MotionPort Supports Local Mechanical Engineering Student Competition

MotionPort headquarters is located in St. George, Utah, a small town. Our small town has a university, Dixie State University, and Dixie State recently started a Mechanical Engineering program. Some of the initial set of students enrolled this semester in the Introduction to Design and Prototyping class. The final major project of the class was a design competition, held in the last week of regular classes.

These students are ending their semester in style… “Miniatronic” Golf style, as shown in the back of the player’s “scorecard” below:

In this 1st Annual Dixie Design Day, teams of 3 to 5 students were tasked with building a themed putting green that the public would be allowed to play. There were nine teams and the overall result was a 9-hole course with a par of 28. Players got a chance to golf in the jungles of the Aztec or zoom through a Futuristic world while other patrons were seen traveling Around the World or getting Lost in Space.

The students had three opportunities to impress: official judging by our own Brant Ross (sponsor judge), faculty evaluation by DSU Engineering Department professors David Christensen and Trevor Terrill, and voting by players from the community.

Students had been working on the final setup for their holes in the competition venue since the day before. Many stayed through the night (sound familiar?). Battling through power outages and mechanical malfunctions are all part of the experience of growth and learning in engineering and these students were taking it in stride.

Click to view larger images.

The design elements used in the holes varied in creativity, complexity, and ultimately in reliability. Some of the systems were quite ambitious.

For example, consider the ball lifting mechanism (shown below). In operation the ramp sits in front of the mechanism and the ball holder is at the same level as the ramp. The golfer hits the ball up the ramp and into the holder. A sensor detects the ball and the holder lifts the ball to the top, where it is transferred to the black pipe and rolls down to the next section of the hole. The concept was good, but the execution had some challenges with the amount of force needed to raise up the ball holder along the track, with ultimately some issues with belt slipping. It is an interesting concept.

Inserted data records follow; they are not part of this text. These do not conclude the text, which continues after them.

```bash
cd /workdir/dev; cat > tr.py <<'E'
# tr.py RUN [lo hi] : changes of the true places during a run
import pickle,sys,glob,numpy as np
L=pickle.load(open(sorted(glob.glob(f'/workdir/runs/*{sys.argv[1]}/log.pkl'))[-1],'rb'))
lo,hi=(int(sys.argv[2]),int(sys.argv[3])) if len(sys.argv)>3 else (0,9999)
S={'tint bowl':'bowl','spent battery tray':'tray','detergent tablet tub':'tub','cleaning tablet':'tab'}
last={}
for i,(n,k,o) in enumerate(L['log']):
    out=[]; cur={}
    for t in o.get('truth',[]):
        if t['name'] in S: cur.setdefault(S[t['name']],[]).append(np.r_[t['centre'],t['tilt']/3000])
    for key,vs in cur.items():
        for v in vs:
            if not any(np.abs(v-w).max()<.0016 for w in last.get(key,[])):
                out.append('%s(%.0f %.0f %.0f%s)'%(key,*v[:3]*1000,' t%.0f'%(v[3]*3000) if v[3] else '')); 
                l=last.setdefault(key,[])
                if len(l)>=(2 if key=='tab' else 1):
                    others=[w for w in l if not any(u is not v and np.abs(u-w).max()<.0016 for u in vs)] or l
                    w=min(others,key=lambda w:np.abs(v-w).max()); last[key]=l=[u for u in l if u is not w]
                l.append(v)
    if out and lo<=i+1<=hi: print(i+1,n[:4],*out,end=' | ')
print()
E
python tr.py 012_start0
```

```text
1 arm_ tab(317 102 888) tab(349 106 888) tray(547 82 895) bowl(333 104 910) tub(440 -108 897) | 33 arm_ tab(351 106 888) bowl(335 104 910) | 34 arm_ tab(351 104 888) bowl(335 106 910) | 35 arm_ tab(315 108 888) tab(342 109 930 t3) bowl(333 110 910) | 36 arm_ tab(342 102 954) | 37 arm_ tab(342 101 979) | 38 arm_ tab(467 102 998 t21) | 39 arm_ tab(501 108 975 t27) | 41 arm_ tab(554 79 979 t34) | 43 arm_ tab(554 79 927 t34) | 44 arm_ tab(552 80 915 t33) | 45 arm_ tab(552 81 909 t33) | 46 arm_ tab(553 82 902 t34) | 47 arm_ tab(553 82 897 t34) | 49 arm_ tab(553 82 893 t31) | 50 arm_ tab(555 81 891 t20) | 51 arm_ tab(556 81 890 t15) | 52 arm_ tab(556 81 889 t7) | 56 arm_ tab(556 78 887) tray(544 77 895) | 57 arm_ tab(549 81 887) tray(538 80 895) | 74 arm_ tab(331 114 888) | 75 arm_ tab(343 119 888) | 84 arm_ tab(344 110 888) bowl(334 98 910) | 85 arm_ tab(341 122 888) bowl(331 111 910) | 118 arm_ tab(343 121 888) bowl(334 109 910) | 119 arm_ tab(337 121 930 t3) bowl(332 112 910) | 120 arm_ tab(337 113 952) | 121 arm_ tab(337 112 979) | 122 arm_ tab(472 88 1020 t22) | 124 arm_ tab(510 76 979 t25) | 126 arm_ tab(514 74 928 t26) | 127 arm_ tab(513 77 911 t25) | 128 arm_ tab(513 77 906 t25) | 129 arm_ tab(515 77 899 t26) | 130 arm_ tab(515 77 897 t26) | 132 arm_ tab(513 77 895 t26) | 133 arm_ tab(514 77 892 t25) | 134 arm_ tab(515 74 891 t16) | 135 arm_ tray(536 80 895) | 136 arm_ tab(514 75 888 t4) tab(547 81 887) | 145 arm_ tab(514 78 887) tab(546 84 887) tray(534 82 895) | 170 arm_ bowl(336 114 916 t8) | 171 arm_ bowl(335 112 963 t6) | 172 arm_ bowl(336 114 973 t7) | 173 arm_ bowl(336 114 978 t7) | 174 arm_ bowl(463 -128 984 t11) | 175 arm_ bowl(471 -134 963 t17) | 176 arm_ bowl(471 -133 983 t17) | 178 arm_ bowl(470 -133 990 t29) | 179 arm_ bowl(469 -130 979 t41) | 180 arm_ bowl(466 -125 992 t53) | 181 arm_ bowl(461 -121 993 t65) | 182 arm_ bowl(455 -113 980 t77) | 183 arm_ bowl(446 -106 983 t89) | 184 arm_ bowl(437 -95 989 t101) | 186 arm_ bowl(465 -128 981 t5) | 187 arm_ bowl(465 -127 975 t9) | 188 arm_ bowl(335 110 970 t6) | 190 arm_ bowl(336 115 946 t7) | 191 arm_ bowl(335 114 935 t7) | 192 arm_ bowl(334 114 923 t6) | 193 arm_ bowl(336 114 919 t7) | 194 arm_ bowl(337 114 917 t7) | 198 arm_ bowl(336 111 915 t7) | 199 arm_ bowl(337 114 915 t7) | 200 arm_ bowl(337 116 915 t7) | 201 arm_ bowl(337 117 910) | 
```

The “Earthquake Bridge”, also shown below, has a sensor that detects when a ball enters the bridge. At that point both belts start moving back and force to represent the low-frequency motion of an earthquake. This system was reliable.

The feature below was well thought out. The golfer needed to hit the ball though all of the loops. As each loop was completed, the corresponding bar of lights at the top of the image would light up. Once all three loops were traversed, all lights were on and a gate would lower to allow the golfer to hit the ball to the next section.

This device is simple but interesting to the golfer and totally reliable.

The “trap door” at the top of the ramp is controlled by a timer, and opens and closes with a regular interval.

When the trap door is open the ball exits the hole at the center of the base of the ramp.

When the trap door is closed the ball rolls down the other side of the ramp.

Excellent creativity was exhibited with this design element.

The golfer was instructed to hit the ball into the basin with lights that matched the color of the golf ball.

If the golfer did this correctly then the hole was finished.

If the golfer made a mistake then the ball was returned to the bottom of the section for another try.

Before the public got a chance to take the course through its paces, Brant got to visit with each group to learn more about the projects and how each individual member constructed their assigned section.

Judging consisted of scoring the following categories:

• level of completion
• adhering to the assigned theme
• interactive elements
• difficulty level of play
• design creativity
• safety
• overall presentation

Given that the general public would interact with the golf holes, there were several matters that needed to be addressed other than the design of the mechatronic systems.

Safety judging mainly consisted of making sure that the golfer could not hit the ball past that hole boundaries. Generally the walls of the hole were sufficiently high, but in some cases low boundaries were used. That resulted in a deduction.

Another judging area was to determine if there was enough signage to instruct the golfers how to address the obstacles in the hole. It is good for engineering students to learn early in their education that the best product in the world has limited value if the customer struggles to learn how to use it.

Brant reported that he really enjoyed seeing the creativity that the students brought to their work.

For example, one of the holes featured a pneumatic hazard. When the golfer approached a location that was being defended, a sensor detected the golfer’s foot and shot a blast of air in that direction.

Creative and fun!

(Click an image for a larger view.)

After the judging was over, the public was allowed to participate in a round of putt-putt golf. In attendance were college students, faculty, and staff; as well as families and friends from the community.

Dixie Design Day staff members did a great job keeping the game of play moving along, even when it was so busy that there were a few lines forming for holes and even patrons waiting for the next golf ball to become available (given a supply of 60 balls!).

Once they finished their game, golfers were asked to vote for their favorite hole.

This was a great experience for the freshman students. Although portions of their project did not work as planned, many things were working. Most importantly, all of the students learned a lot.

We can have high hopes that the senior design projects that these same students will be doing in three years will be really amazing, and will have their roots in this event.

All in all, DSU’s first Dixie Design Day was a real “hole-in-one”!